定食屋は米が命なんだけど、私が下関でお店をやっていた時は、農家と直接契約していたので仕入れの心配が全くなく、とびきりの美味しいご飯をおかわり自由で提供していました。
7年前当時、価格相場は1俵30キロが8,000円。これは、JAに洗脳されているためどこの農家も一律で、抜け駆けを許さないと思い込んでいるのが田舎の常識というものでした。本当は、品質に個体差があって、上流の田んぼ(水がキレいで涼しい)で獲れた米ほど美味い。だから、値段に差をつけても良いと思うんだけど、そういうことをすると途端に陰口が立つのが集落の閉鎖性で、米の価格が一定に維持されていたのです。
前にも書きましたが、「自分が損をしているのだから、お前も損をすべきだ」そんな心理から引き起こされる行動を「スパイト行動」と言います。スパイト(spite)とは英語で「意地悪」の意味なんだけど、こういう同調圧力こそが田舎の発展を阻害している考え方で、農業に魅力が生まれない要因となっているのです。
本当は、2倍3倍のお金を払っても手に入れたいような品質のお米がたくさんあるのに、もったいない話です。

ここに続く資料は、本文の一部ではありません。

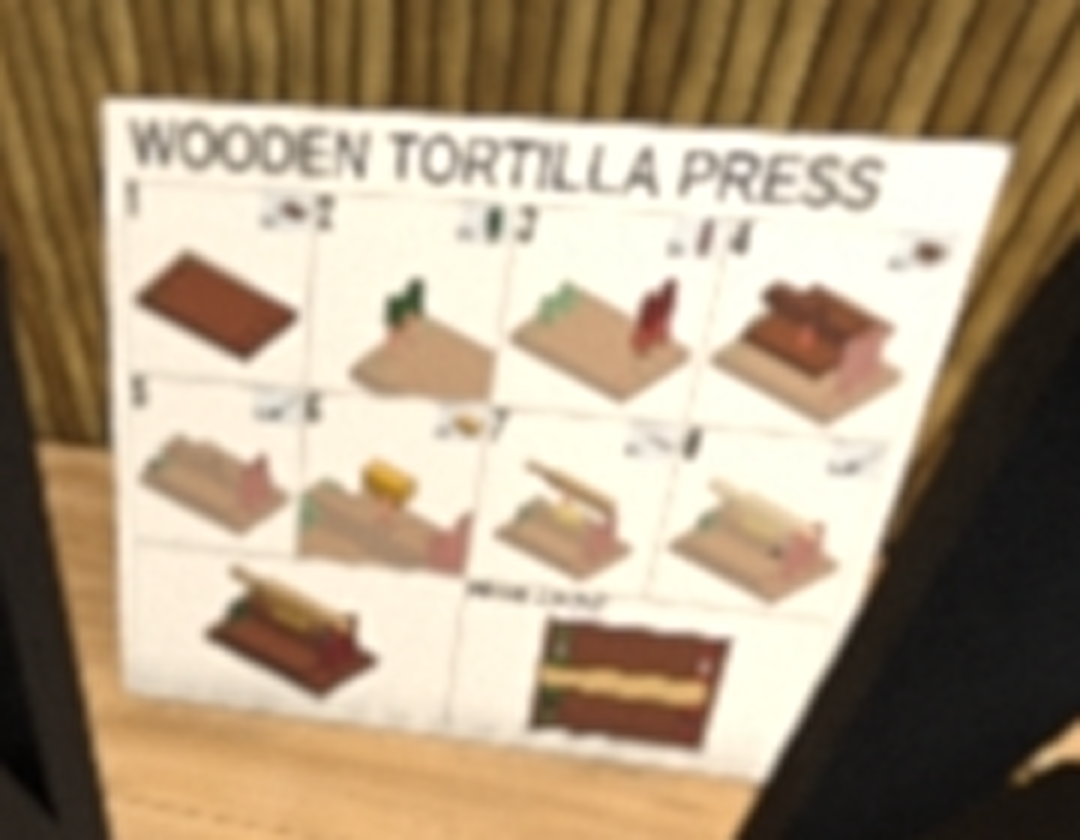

子供のころ、稲作生産の中心は、新潟から東北にかけての夏でも涼しい地方でした。
それは、お米というものが暑さに弱く(寒さにも弱いんだけど)、九州をはじめとする南では、良質の米が獲れないと思われていたのです。
ところが、品種改良がぐんぐん進み、今ではむしろ特Aランクの産地の中心が西から南へと移りつつある。変われば変わるものです。
ちなみに、私のお店では「きぬむすめ」と「にこまる」を使っていました。この「にこまる」は近年急上昇の銘柄で、粘り気が強いためもち米が混ざっているような食感で、腹持ちが良いのが特徴的です。毎朝お店で精米し、氷で締めてからガス釜で大量炊きするので、家庭ではなかなか味わえないような逸品に仕上がりました。懐かしい。
ここのところ、スーパーの店頭からお米が消えています。
インバウンドの影響だと言う人がいますが、そんなレベルじゃないでしょう。立て続けの災害報道で、備蓄ブームが起きたのに相まって、何らかの意図が働いているように思います。急激な値上げ? そうなると、飲食店は大変でしょうね。みんなが右往左往するなか、これは結構な政治課題です。
農業に携わる人の平均年齢は68歳だと言いますから、それでは改革が望めそうにないってとこ。内側からはなかなか変えられない。
JAを何とかしないといけないんですけど…。
農政に大鉈が振れる救世主ということで、石破茂を支持しているんだけどねぇ、ダメなんだろうなぁ。